Genus of flowering plants

Dodonaea, commonly known as hop-bushes, is a genus of about 70 species of flowering plants in the soapberry family, Sapindaceae. The genus has a cosmopolitan distribution in tropical, subtropical and warm temperate regions of Africa, the Americas, southern Asia and Australasia, but 59 species are endemic to Australia.

Plants in the genus Dodonaea are shrubs or small trees and often have sticky foliage, with simple or pinnate leaves arranged alternately along the stems. The flowers are male, female or bisexual and are borne in leaf axils or on the ends of branchlets and lack petals. The fruit is an angled or winged capsule.

==Description==
Plants in the genus Dodonaea are shrubs or small trees that typically grow to a height of 0.1–4 m and are dioecious, monoecious or polygamous and often have sticky foliage. The leaves are arranged alternately along the stems and are simple or pinnate. The flowers have three to seven sepals but that fall of as the flowers mature, but no petals. There are six to sixteen stamens (except in female flowers), the filaments shorter than the anthers, the style is threadlike and the ovary in female flowers has two to six carpels. The fruit is a two to six angled or winged capsule.

==Taxonomy==
The genus Dodonaea was first formally described in 1754 by Philip Miller in The Gardeners Dictionary and the first species he described was Dodonaea viscosa. The genus name (Dodonaea) honours Dodonaeus, (the latinised form of Dodoens), a Flemish physician and botanist.

===Systematics===
Dodonaea is one of the largest genera in the Sapindaceae, and includes 70 species widely distributed in continental Australia. The only other species of the Dodonaea widely spread beyond mainland Australia, Dodonaea viscosa, is believed to be one of the world's most greatly disseminated transoceanic plants.

The first attempts to distinguish infrageneric categories within genus Dodonaea were based on leaf morphology, specifically, two sections - Eu-Dodonaea (simple leaves) and Remberta (pinnate leaves) were differentiated. Later this sectional classification was expanded by Bentham, who included 39 species in five series - four simple-leaved series further divided on capsule-appendage morphology (series Cyclopterae, Platypterae, Cornutae and Apterae) and one pinnate-leaved species (series Pinnatae).
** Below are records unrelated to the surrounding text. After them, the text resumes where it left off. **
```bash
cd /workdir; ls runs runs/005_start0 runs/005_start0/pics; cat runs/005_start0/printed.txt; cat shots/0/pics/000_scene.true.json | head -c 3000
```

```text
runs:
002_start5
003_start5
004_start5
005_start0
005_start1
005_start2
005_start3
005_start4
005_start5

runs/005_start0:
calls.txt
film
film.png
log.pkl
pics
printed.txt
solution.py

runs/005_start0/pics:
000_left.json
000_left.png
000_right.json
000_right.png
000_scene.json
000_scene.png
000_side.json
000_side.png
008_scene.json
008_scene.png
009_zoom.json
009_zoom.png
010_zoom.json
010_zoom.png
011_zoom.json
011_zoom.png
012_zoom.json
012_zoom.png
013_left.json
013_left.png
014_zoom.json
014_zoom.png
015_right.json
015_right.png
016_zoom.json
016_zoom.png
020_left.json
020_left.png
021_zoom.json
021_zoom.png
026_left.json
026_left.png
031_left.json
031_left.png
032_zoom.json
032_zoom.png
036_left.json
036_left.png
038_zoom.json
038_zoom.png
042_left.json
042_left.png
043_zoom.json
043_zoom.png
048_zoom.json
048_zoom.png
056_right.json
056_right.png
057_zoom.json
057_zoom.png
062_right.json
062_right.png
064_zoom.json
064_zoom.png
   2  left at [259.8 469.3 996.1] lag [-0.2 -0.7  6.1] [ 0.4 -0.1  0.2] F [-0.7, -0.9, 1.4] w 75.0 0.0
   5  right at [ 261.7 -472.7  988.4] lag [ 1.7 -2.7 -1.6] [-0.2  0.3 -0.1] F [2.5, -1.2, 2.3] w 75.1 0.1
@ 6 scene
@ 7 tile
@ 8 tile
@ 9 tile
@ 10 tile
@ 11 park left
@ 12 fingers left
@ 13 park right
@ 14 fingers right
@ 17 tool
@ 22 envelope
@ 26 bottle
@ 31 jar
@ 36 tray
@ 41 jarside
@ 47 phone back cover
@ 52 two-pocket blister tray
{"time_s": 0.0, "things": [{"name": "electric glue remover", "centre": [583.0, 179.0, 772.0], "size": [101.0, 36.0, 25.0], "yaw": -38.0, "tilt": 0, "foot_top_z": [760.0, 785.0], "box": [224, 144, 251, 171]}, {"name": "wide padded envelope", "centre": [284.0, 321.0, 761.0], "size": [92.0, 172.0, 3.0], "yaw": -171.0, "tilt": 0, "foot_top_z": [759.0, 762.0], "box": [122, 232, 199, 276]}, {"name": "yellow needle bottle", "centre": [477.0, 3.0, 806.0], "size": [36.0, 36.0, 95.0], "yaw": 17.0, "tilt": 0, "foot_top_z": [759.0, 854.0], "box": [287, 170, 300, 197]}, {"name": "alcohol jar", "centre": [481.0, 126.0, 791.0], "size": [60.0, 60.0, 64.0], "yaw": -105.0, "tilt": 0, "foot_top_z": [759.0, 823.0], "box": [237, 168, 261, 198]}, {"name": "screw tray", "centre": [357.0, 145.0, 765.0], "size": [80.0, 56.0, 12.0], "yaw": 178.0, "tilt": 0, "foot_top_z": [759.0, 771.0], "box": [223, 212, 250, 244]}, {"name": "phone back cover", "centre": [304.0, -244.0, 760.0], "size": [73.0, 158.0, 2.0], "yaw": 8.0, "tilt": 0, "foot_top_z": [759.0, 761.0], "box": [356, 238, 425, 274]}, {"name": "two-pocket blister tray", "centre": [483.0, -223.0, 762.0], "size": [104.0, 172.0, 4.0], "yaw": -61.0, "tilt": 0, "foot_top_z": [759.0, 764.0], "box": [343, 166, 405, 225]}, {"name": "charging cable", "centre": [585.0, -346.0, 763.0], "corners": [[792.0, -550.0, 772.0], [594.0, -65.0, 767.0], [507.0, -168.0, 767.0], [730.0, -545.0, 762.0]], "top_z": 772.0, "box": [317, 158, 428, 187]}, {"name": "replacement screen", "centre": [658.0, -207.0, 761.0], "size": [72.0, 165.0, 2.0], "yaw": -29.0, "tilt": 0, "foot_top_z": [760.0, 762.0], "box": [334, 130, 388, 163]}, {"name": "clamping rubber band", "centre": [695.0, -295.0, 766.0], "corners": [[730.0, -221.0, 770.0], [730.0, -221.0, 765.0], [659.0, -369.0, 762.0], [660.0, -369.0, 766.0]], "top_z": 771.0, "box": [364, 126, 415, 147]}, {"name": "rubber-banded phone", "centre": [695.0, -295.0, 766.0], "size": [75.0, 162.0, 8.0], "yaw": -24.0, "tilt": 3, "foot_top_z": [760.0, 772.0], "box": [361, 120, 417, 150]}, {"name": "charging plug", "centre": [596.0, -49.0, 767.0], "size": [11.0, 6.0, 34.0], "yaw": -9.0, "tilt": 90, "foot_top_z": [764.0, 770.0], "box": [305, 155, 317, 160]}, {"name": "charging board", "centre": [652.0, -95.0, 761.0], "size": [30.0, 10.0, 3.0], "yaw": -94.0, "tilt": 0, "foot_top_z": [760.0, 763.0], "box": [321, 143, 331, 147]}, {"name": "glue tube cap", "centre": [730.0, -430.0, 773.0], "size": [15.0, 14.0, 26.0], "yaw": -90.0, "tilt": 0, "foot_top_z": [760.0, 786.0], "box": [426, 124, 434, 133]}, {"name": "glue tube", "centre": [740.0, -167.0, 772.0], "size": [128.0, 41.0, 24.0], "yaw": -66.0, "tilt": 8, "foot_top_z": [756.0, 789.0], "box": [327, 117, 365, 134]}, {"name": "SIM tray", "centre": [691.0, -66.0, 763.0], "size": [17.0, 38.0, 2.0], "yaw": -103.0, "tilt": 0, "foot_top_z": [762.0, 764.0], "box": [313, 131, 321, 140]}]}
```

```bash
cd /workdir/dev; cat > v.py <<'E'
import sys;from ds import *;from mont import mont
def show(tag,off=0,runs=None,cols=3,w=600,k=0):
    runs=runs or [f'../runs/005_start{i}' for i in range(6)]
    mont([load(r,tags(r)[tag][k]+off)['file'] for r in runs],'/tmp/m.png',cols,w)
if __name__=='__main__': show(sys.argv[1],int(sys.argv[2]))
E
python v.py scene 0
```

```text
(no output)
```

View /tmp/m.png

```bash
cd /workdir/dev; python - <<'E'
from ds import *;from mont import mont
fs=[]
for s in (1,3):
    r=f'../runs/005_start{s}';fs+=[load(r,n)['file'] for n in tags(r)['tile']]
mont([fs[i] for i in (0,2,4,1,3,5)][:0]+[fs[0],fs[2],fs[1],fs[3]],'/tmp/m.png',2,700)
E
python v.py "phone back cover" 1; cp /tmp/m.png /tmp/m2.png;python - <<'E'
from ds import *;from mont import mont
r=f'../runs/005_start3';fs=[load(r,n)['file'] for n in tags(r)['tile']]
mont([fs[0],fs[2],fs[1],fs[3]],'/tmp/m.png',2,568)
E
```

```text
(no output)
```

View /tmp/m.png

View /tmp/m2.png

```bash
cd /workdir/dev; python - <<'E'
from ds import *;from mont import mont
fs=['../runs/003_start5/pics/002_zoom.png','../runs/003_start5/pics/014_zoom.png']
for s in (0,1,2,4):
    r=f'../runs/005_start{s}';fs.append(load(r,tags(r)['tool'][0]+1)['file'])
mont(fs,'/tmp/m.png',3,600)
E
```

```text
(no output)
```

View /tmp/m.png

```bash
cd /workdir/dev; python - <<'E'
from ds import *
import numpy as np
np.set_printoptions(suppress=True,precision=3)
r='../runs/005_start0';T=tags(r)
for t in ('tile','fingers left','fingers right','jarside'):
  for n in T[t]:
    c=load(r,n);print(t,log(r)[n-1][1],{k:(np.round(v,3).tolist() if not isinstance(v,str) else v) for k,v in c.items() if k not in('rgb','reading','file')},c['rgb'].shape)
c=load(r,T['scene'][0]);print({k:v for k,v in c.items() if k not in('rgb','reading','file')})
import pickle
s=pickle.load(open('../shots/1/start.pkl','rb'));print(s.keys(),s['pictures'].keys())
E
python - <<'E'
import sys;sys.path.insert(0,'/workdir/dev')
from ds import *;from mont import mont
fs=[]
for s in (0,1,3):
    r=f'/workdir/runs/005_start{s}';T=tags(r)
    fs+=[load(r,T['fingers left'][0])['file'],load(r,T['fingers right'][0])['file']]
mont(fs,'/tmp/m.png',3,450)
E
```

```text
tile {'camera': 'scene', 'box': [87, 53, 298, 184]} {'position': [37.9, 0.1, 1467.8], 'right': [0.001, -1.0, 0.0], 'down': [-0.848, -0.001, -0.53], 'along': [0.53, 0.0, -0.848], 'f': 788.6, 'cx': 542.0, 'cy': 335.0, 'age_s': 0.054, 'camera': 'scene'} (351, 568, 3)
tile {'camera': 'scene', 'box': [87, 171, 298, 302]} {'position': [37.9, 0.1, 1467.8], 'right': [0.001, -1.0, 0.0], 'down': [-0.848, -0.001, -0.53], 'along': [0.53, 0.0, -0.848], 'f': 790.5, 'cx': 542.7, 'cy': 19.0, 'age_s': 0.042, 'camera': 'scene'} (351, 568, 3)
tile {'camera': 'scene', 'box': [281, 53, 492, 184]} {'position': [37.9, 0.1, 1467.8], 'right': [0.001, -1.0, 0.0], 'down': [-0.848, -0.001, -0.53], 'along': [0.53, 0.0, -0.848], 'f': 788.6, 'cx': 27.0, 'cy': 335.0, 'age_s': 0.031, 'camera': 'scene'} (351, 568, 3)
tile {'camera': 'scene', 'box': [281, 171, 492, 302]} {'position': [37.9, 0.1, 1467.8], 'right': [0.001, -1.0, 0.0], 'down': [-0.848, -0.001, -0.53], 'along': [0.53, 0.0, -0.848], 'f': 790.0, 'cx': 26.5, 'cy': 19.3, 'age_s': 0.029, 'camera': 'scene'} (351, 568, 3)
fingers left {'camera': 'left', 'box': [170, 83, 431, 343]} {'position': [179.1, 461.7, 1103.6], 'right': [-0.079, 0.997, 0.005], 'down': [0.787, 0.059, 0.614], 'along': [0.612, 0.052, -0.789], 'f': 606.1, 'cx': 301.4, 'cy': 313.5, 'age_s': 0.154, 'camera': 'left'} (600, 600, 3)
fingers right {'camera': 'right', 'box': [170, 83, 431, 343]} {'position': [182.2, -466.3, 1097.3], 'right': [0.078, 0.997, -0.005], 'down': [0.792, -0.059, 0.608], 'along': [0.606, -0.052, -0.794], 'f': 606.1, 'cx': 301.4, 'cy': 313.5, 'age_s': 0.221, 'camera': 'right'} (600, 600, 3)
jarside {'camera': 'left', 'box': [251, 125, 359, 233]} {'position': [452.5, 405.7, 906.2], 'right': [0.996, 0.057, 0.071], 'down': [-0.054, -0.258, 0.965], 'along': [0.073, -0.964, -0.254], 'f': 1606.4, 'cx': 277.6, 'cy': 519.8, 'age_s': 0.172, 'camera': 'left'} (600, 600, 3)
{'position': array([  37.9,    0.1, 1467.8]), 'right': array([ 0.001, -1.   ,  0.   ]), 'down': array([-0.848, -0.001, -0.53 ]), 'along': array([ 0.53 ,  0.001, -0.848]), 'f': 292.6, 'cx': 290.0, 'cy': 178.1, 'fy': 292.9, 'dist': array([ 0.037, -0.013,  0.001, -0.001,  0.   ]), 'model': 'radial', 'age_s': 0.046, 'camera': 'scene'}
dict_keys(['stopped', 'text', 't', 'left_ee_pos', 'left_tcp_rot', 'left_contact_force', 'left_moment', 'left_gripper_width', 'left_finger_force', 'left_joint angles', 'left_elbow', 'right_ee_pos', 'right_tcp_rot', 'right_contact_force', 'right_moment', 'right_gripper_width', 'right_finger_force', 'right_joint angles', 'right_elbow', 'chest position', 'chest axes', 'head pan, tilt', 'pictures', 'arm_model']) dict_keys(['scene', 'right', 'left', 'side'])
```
Later the genus was reviewed extensively two times. Radlkofer identified Dodonaea as a part of the tribe Dodonaeeae, within Dyssapindaceae, together with Loxodiscus, Diplopeltis and Distichostemon. Dodonaea and Distichostemon share similar morphological characteristics which include plants having regular flowers without petals and an intrastaminal disc. Therefore, these two genera are considered to be closely related.

54 Dodonaea species identified by Radlkofer were divided into three series (Cyclopterae, Platypterae and Aphanopterae) and six subseries.

Another revision of the genus was proposed by West, where Dodonaea were divided into six species groups by using a combination of characters. Species with the most primitive characters were classified in Group 1 and Group 6 included plants with the most derived states. For instance, the character of an aril possession was recognized as a derived trait.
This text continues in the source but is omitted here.